Two faculty members have joined Clemson University’s School of Architecture as new permanent faculty this academic year, bringing with them a rich and impressive range of experience and expertise.  Sallie Hambirght, AIA, LEED AP, (B.S. In design, Clemson University; M.Arch., Yale University), is a new assistant professor focusing on beginning design and visualization.  Sallie has served as a lecturer at the Clemson Architecture Center in Charleston and at the Georgia Institute of Technology; has worked in the offices of Robert A.M. Stern Architects and Eisenman Architects; and has her own practice in South Carolina.  Ray Huff, AIA (B.Arch., Clemson University), the founding director of the Clemson Architecture Center in Charleston (CAC.C) is now associate professor of architecture and director of the CAC.C.  Ray comes to his position as an award-winning educator and director through a path of exemplary and critical architectural practice, as a principal and partner in the firm of Huff + Gooden Architects LLC, with offices in New York and Charleston.

Keith Evan Green, RA, PhD, Professor of Architecture and Electrical & Computer Engineering, was awarded funding for “architectural robotics” research from the National Science Foundation; and his monograph, Gio Ponti and Carlo Mollino, was recently published in Japanese translation by Kajima Press.

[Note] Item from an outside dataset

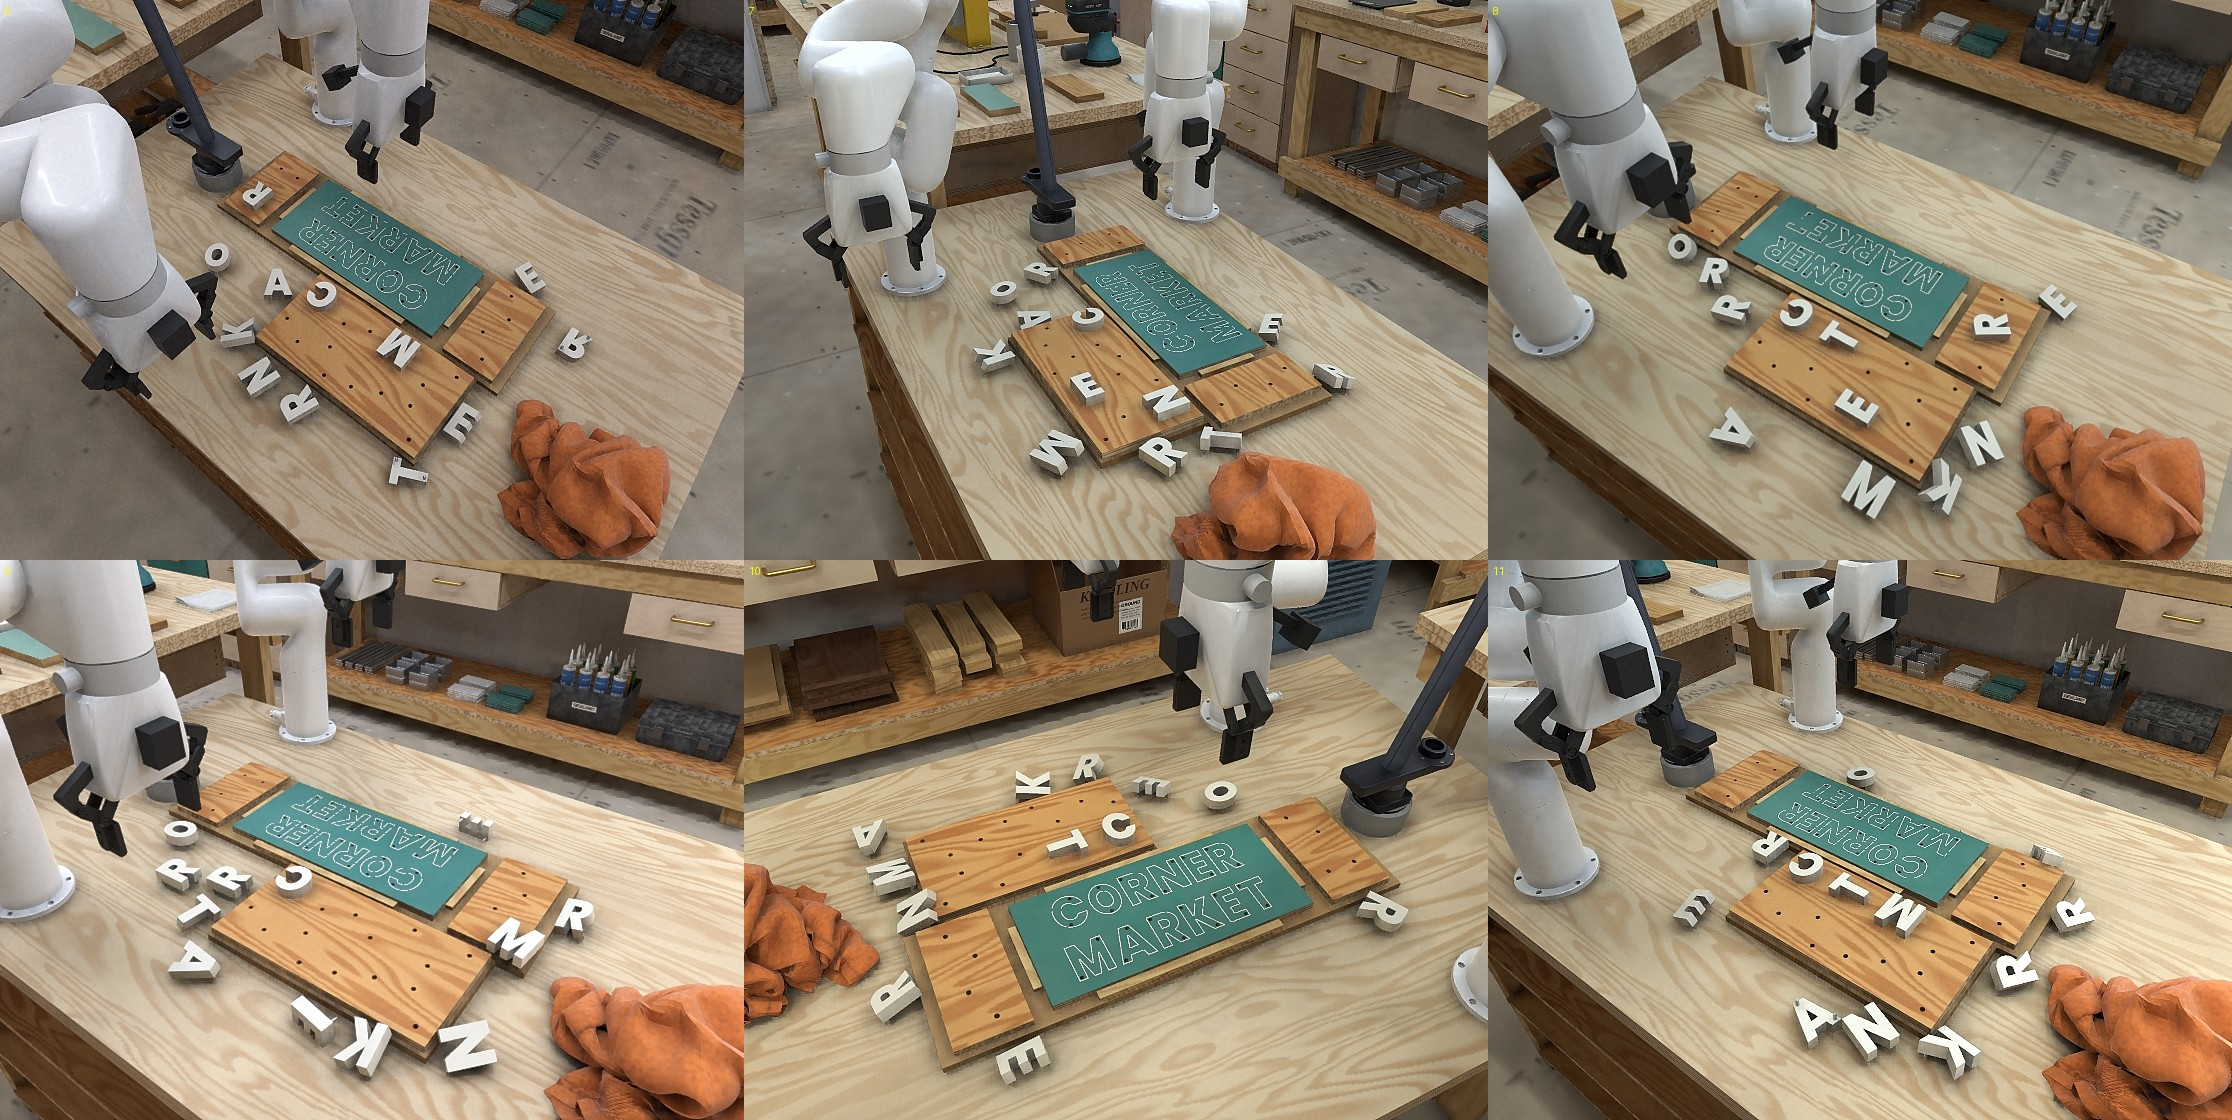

Green was awarded $271k as Principal Investigator from the Smart Health and Wellbeing Program of NSF to design and prototype an Assistive, Robotic Table [ART]. A discrete component of an envisioned suite of robotic furnishings, ART is comprised of a novel “continuum robotic” table surface that gently folds, extends, and reconfigures to support work and leisure activities; a smart storage volume that physically manages and delivers personal effects; and an accessorized headboard. These components of ART will recognize, communicate with, and partly remember each other in interaction with users and with other components of the suite. ART is intended to empower people to remain in their own homes for as long as possible. Collaborating on the research are Clemson colleagues in ECE (I. Walker) and Psychology (J. Brooks), as well as the Fraunhofer Institute for Experimental Software Engineering of Kaiserslautern, Germany. The prototype will be tested in the research team’s home+ residential lab within the Greenville Hospital System University Medical Center (see www.IMSA-Research.org). The theoretical underpinning for ART and other applied “architectural robotics” projects by Green is his monograph, Gio Ponti and Carlo Mollino, which has just been published in Japanese translation by Kajima press. Through the case of these two architects and friends, Green’s monograph explores how architectural artifacts might be rendered “nearly alive” by their designers and users.